Не оборачивайся, он все еще на тебя смотрит, и рубашка у него расстегнута, а вот что у нас с ним действительно общее, так это что ни он, ни я — мы не законченные мудаки, потому как краснеем, а мужчина, не утративший способности краснеть, как ребенок, написавший в штаны, — такой мужчина не может быть окончательным мудаком.
Пауза.
Никогда я не осмелюсь с тобой заговорить.
Я на твой профиль-то едва решаюсь коситься.
Того гляди шею себе сверну.
А футболка «I am the best», я взял размер XXL, думал, меня это как-то взбодрит, в январе это было, такое вот я принял решение, потому как зарядка — это не для меня… а в качестве пижамы — почему бы нет.
Пауза.
Ты все время трясешь своей челкой, просто тик какой-то, привычный жест, повод все время смотреть на собственное отражение в стекле, смотреть на себя, ничуть не обращая внимания на пацанов, которые диковинным образом превратились в мужиков, едва только ты появилась, да что в мужиков — в волков: шерсть дыбом, клыки наружу и застыли как в столбняке; а тебе и горя мало, ты занята своей соломенно-рыжей челкой — не-е, Дон Кихот не стал бы посылать Санчо, он сам бы пошел, губа не дура, — это я тут…

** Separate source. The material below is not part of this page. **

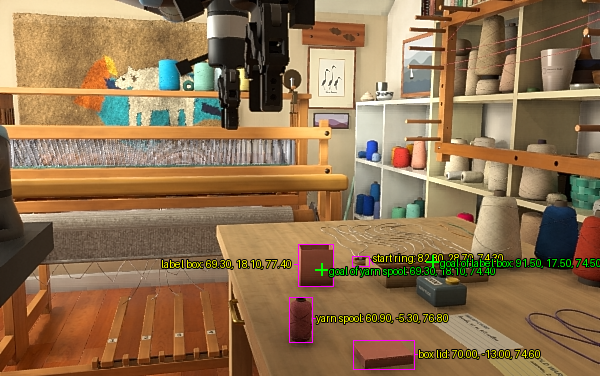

Ты покашливаешь, и я того гляди шею себе сломаю, спал-то ведь всего ничего, час какой-нибудь, да еще закладывал всю ночь — так что я, владыка мира, гроза квартала, Шугар Рей, Фореман и Харрикейн вместе взятые, — я в данный момент соображаю, что же обещает мне этот полет, целый час полета, мое, можно сказать, исчезновение, потому что все как-то фигово началось и как-то мне не по себе, короче, не в лучшей я олимпийской форме, — но вот если б ты повернула голову и сказала, что находишь меня сексуальным, пусть даже я с такой опухшей от выпивки и драки мордой похож на американских боксеров, все равно, если б ты хотя бы просто спросила у меня, который час, потому что у тебя встали часы или они показывают какое-нибудь не то время, тогда я стопудово поверил бы в чудеса, это уж точно, и усталость бы как рукой сняло и наплевать, что перебрал, и все, что было потом, — все забыл бы.
А ты потряхиваешь своей челкой, которая на несколько сантиметров длиннее, чем надо, и лезет тебе в глаза, но она нужна тебе, чтобы отмахиваться от пацанов и мужиков, и от волков тоже, и в этом есть что-то нарочитое — и, всякий раз как ты ею встряхиваешь, я силюсь понять: что это, какой-то особый дар? И сколько их у тебя, этих даров-приемов, потому что всякий раз, как под челкой мелькают твои глаза, какой-нибудь самолет либо приземляется, либо, черт его дери, взлетает.